Denver Public Schools discrimination lawsuit to be resolved outside the courtroom

The owners of Roybal Construction have agreed to drop their contract-discrimination lawsuit against Denver Public Schools, saying they have decided to pursue a less adversarial approach.

“It’s an attempt to get some meaningful discussions without the tensions of a lawsuit,” Ronald Roybal told The Colorado Independent.

Roybal and his brother Michael, co-owners of Roybal Construction, filed the discrimination suit in July. Several reports have confirmed their argument that the ethnic makeup of DPS contract recipients does not mirror the city’s overall diversity. But on Friday, the plaintiffs agreed to dismiss the suit, saying they preferred to work with DPS to find solutions in a less antagonistic setting.

The Roybals agreed to a “stipulated motion to dismiss without prejudice,” which means that the Roybals can choose to re-file if their efforts to reconcile with DPS outside the courtroom are not fruitful.

“The district will continue to meet and collaborate with the Roybals on ways DPS can continue to improve the school system’s MWBE program,” DPS spokesman Will Jones said in an email. “The Roybals and DPS are now at a level of trust and collaboration which provided the opportunity for this dismissal.”

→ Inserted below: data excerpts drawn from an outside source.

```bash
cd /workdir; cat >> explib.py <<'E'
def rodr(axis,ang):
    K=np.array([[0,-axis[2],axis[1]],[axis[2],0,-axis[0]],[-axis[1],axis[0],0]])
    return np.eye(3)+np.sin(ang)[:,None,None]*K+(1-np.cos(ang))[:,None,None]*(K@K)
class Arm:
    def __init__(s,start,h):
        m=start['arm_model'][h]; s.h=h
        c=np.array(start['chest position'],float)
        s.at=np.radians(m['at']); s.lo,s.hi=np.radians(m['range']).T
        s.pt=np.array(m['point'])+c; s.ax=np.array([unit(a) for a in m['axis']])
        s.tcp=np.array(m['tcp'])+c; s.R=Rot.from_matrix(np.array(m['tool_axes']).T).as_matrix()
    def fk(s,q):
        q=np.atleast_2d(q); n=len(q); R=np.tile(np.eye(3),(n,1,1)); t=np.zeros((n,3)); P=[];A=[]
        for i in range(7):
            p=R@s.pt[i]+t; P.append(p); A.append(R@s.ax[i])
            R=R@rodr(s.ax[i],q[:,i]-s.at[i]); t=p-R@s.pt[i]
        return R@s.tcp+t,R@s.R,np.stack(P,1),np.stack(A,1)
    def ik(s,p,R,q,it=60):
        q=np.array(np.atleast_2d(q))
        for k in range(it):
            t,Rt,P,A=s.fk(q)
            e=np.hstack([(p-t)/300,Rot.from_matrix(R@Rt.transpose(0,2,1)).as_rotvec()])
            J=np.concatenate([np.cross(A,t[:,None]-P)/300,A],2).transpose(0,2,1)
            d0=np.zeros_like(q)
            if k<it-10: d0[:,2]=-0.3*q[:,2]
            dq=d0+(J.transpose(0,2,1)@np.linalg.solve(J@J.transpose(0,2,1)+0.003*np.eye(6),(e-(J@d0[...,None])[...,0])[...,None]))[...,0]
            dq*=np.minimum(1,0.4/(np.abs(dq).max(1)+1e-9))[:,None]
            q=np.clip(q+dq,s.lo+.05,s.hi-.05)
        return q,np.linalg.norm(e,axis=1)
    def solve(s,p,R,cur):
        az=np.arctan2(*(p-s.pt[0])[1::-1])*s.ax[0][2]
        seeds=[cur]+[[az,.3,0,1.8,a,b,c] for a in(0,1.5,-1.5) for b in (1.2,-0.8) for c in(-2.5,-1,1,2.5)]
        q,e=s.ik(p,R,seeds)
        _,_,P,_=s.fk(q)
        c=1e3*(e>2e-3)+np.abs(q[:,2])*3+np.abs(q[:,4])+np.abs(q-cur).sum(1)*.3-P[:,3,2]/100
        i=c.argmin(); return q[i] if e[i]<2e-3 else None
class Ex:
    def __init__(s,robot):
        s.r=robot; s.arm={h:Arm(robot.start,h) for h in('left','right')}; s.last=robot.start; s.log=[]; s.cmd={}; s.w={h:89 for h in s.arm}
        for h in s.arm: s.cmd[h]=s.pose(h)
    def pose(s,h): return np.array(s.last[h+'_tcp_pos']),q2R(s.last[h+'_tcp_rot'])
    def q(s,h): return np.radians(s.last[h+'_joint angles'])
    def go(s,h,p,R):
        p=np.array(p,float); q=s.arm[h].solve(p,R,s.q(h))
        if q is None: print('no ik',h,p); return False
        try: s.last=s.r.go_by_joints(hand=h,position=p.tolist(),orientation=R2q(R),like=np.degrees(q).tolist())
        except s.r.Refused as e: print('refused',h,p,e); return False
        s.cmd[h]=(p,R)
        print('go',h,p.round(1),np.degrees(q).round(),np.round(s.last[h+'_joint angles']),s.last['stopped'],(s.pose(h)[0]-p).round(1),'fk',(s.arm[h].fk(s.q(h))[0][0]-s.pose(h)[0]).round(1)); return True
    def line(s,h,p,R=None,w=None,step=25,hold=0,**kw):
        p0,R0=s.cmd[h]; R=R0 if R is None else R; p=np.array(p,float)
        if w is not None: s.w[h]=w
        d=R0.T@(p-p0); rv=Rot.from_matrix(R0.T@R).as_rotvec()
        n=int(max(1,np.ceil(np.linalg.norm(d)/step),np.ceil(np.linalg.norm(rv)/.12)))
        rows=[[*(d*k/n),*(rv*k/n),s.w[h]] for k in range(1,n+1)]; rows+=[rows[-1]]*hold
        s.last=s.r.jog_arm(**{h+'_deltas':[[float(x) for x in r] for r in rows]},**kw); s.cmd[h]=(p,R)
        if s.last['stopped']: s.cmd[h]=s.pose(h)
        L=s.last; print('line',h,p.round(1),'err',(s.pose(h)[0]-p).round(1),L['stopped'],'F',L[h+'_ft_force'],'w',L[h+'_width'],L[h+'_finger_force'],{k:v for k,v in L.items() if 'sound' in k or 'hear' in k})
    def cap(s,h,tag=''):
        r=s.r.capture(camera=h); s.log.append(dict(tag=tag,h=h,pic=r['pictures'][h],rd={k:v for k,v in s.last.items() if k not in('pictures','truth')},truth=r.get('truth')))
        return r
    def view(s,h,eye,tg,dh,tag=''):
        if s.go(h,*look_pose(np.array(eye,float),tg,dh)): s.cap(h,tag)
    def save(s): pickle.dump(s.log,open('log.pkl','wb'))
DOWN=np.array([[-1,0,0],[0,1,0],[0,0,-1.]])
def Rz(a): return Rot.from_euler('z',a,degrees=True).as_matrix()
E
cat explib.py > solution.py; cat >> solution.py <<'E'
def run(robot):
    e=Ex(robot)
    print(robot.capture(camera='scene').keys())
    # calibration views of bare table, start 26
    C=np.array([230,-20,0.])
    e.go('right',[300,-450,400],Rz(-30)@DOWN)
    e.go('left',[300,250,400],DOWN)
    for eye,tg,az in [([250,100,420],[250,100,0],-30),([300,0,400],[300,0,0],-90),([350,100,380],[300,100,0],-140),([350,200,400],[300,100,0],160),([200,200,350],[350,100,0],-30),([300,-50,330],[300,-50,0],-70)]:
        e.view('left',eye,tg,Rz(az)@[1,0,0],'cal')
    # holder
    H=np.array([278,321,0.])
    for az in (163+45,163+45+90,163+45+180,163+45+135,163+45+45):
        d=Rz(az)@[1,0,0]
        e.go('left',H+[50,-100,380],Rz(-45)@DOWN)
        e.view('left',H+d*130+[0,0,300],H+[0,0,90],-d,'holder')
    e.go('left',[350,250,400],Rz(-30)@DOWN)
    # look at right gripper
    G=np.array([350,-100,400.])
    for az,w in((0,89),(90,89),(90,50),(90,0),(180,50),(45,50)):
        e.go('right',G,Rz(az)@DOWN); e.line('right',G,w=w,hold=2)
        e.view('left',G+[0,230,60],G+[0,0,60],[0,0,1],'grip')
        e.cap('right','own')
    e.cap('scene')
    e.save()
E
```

Roybal said that the financial burden of legal action contributed to their decision.  “Small businesses like ours don’t have the resources to enter into long-term lawsuits, so we prefer to have discussions and make changes without the tensions,” he said.

DPS’s questionable contracting, and the Roybals’ skepticism, stretches back several years. In 2014, a district-commissioned report showed troubling disparities in representation for women and minorities among contract awardees.

The district also awarded only two percent of its construction contracts for a 2008 school bond to minority-owned construction companies. That’s in a city that is at least 30 percent Latino and 11 percent black. The revelation led several businesses to withdraw their support for this year’s school bond measures, 3A and 3B. The measures ultimately passed.

In response to the 2014 report, DPS implemented programs to increase diversity in its awardees.

But Roybal says that DPS exaggerates those programs’ success. He says that the numbers the district touts seem like a positive development on their face, but because DPS tends to award contracts to minority-owned businesses that are large and outside Colorado, they are presenting a false narrative.

“DPS is really good at spinning numbers,” he said. “The spirit of the program was to help small, local, minority-owned businesses. The reality is that they’re not utilizing small, local minority businesses in any meaningful way.”

DPS did not respond to requests for comment on the program in time for this story’s deadline.

Roybal also finds a certain hypocrisy in the district’s failures to fulfill its diversity promises.

“The voters that voted for [3A & 3B] included a huge contingency of minority families,” Roybal said. “DPS tends to come to our community to ask for support, and then turn their backs on the community they’re supposed to be representing.”

Still, he’s optimistic that DPS will agree to pursue satisfactory measures toward equitable contracting, if only because of prevailing sentiment in the district. “The general public has seen that these things are not equitable,” he said. “We’re hopeful that, after all the negative discussions we’ve been having, maybe something positive will come out of it.”